Here, the government says, the facts do not support standing to sue.

“Plaintiffs do not profess to know any details about the reorganization within the Department, but nonetheless argue that they have been or will be harmed by this reorganization,” the motion goes on. “In an attempt to prove these speculative harms, Plaintiffs provide numerous declarations hypothesizing harm that may befall them if the Department is unable to provide a particular service or function.”

On the merits front, the government argues the plaintiffs have attacked far too many separate actions – instead of “petitioning for judicial review of a circumscribed and discrete agency action.”

And despite all of the public posturing, the Trump administration argued it is not really trying to shut down the Department of Education through its actions – at least not yet.

“President Trump and Secretary of Education McMahon have been unequivocal that it will take an act of Congress to ultimately shutter the Department,” the motion reads. “In the meantime, Secretary McMahon has used her Article II discretion to reduce the headcount at the Department, cancel grants that do not advance Department priorities, and streamline its operations.”

Here, the government suggests its public-facing language has set a trap for plaintiffs who argue the agency is actually being shut down from the inside – while the actions taken by the agency necessarily cannot amount to such a shutdown on the agency’s own volition.

The broad complaints in the lawsuit suggest the NAACP’s Administrative Procedure Act (APA) claim will fail due to being what, in the parlance of the courts, is known as a “programmatic attack,” the government argued.

“Plaintiffs’ claims and requested injunction present exactly the type of wholesale challenge that the APA forbids,” the motion continues. “They do not seek judicial review of a discrete agency action.

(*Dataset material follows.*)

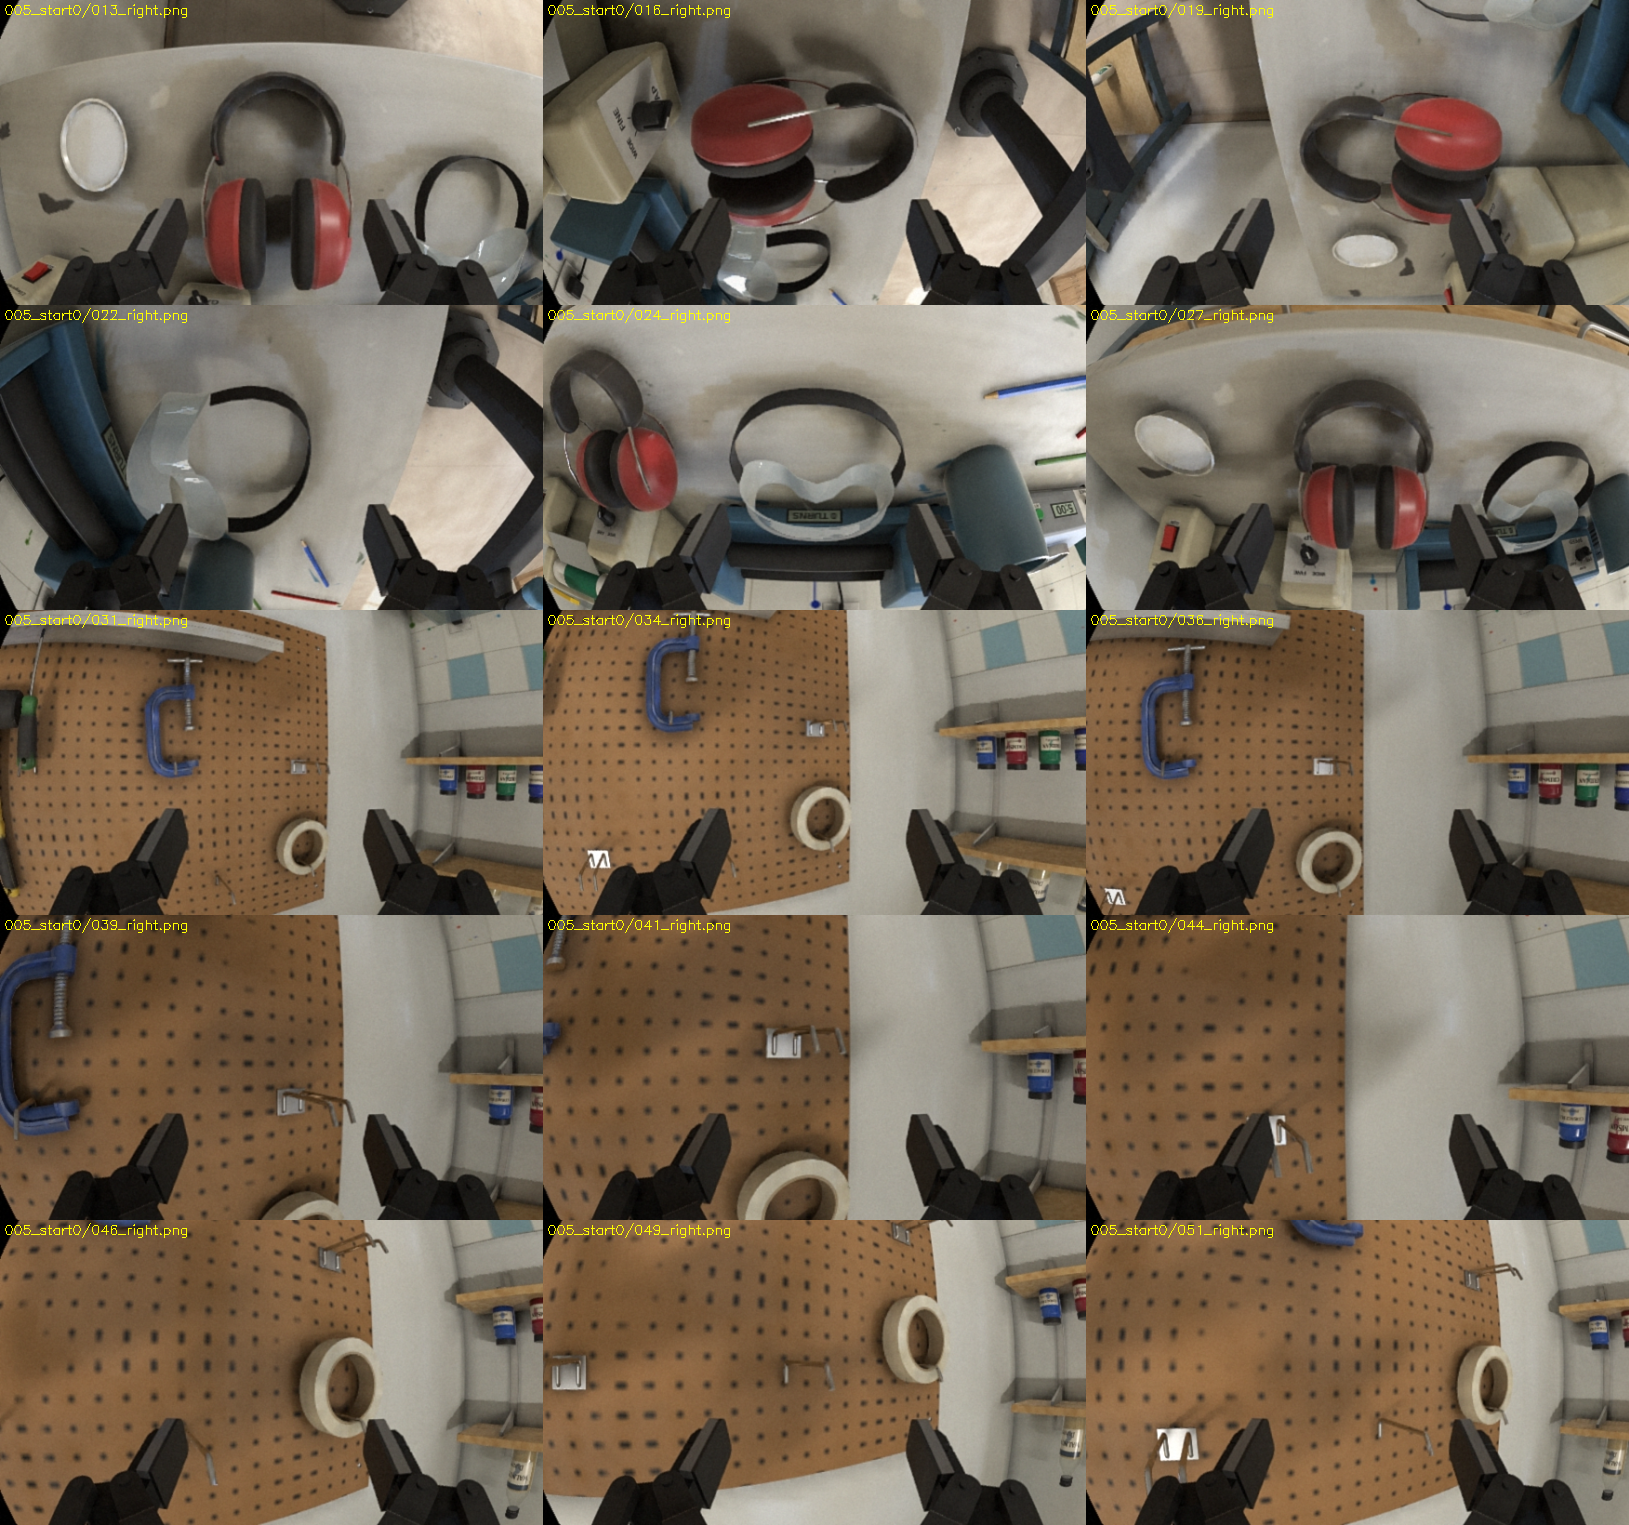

Rather, they seek wholesale judicial review of Defendants’ management of the Department of Education. Plaintiffs argue that the ‘closure’ of the Department, the RIFs, the [Institute for Educational Sciences] contract cancellations, and the grant terminations are all final agency actions. The Department is not closing.”

The motion goes on like this, at length:

It is telling that Plaintiffs are unable to identify any concrete, final decision by the Department of Education to shut itself down. To the extent that Plaintiffs are relying on the RIF as the final agency action with respect to the reorganization of the Department, the RIF marks the initiation, not the consummation, of the agency’s decision-making process. The RIF reflects a decision by Department leadership that agency functions need to be streamlined and reorganized.

The plaintiffs now have until Aug. 13 to reply to the government. Oral argument in the case is slated for Aug. 15.